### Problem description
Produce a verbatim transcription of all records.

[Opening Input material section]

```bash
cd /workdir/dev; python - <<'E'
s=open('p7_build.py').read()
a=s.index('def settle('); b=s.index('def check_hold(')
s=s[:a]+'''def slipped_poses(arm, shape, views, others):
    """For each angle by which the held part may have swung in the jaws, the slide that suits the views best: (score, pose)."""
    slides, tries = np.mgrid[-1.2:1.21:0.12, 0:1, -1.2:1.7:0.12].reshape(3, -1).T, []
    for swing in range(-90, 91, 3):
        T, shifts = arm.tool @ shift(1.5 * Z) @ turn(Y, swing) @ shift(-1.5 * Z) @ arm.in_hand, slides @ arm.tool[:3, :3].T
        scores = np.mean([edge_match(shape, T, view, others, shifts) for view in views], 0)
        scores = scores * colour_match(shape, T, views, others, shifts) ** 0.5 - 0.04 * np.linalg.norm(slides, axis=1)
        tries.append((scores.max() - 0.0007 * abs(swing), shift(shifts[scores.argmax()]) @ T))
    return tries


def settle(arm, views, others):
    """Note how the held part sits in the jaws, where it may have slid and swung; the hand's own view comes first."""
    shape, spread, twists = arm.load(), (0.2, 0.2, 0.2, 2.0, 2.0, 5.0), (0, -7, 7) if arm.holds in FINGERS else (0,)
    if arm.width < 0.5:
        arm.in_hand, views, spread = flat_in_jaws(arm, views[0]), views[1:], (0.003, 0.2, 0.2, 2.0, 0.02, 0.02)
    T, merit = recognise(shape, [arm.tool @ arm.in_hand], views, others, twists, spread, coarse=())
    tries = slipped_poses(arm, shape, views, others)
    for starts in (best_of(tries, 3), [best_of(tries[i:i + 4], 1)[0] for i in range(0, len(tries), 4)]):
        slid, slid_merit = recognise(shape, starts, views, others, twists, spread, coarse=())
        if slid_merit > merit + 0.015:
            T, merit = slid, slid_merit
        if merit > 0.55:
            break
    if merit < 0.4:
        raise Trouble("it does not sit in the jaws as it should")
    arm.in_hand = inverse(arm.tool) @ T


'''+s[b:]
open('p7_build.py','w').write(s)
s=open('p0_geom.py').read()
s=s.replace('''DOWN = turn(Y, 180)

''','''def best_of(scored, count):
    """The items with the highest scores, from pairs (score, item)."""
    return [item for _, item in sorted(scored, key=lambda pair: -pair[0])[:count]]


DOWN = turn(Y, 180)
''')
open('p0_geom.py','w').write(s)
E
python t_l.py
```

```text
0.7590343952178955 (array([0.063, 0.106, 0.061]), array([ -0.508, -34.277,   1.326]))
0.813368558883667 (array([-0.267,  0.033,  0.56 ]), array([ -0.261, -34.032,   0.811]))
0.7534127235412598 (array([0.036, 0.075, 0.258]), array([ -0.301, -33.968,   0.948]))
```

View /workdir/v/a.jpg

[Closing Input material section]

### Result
```bash
cd /workdir/dev; python - <<'E'
s=open('p7_build.py').read()
a=s.index('def settle('); b=s.index('def check_hold(')
s=s[:a]+'''def slipped_poses(arm, shape, views, others):
    """For each angle by which the held part may have swung in the jaws, the slide that suits the views best: (score, pose)."""
    slides, tries = np.mgrid[-1.2:1.21:0.12, 0:1, -1.2:1.7:0.12].reshape(3, -1).T, []
    for swing in range(-90, 91, 3):
        T, shifts = arm.tool @ shift(1.5 * Z) @ turn(Y, swing) @ shift(-1.5 * Z) @ arm.in_hand, slides @ arm.tool[:3, :3].T
        scores = np.mean([edge_match(shape, T, view, others, shifts) for view in views], 0)
        scores = scores * colour_match(shape, T, views, others, shifts) ** 0.5 - 0.04 * np.linalg.norm(slides, axis=1)
        tries.append((scores.max() - 0.0007 * abs(swing), shift(shifts[scores.argmax()]) @ T))
    return tries


def settle(arm, views, others):
    """Note how the held part sits in the jaws, where it may have slid and swung; the hand's own view comes first."""
    shape, spread, twists = arm.load(), (0.2, 0.2, 0.2, 2.0, 2.0, 5.0), (0, -7, 7) if arm.holds in FINGERS else (0,)
    if arm.width < 0.5:
        arm.in_hand, views, spread = flat_in_jaws(arm, views[0]), views[1:], (0.003, 0.2, 0.2, 2.0, 0.02, 0.02)
    T, merit = recognise(shape, [arm.tool @ arm.in_hand], views, others, twists, spread, coarse=())
    tries = slipped_poses(arm, shape, views, others)
    for starts in (best_of(tries, 3), [best_of(tries[i:i + 4], 1)[0] for i in range(0, len(tries), 4)]):
        slid, slid_merit = recognise(shape, starts, views, others, twists, spread, coarse=())
        if slid_merit > merit + 0.015:
            T, merit = slid, slid_merit
        if merit > 0.55:
            break
    if merit < 0.4:
        raise Trouble("it does not sit in the jaws as it should")
    arm.in_hand = inverse(arm.tool) @ T


'''+s[b:]
open('p7_build.py','w').write(s)
s=open('p0_geom.py').read()
s=s.replace('''DOWN = turn(Y, 180)

''','''def best_of(scored, count):
    """The items with the highest scores, from pairs (score, item)."""
    return [item for _, item in sorted(scored, key=lambda pair: -pair[0])[:count]]


DOWN = turn(Y, 180)
''')
open('p0_geom.py','w').write(s)
E
python t_l.py
```

```text
0.7590343952178955 (array([0.063, 0.106, 0.061]), array([ -0.508, -34.277,   1.326]))
0.813368558883667 (array([-0.267,  0.033,  0.56 ]), array([ -0.261, -34.032,   0.811]))
0.7534127235412598 (array([0.036, 0.075, 0.258]), array([ -0.301, -33.968,   0.948]))
```

View /workdir/v/a.jpg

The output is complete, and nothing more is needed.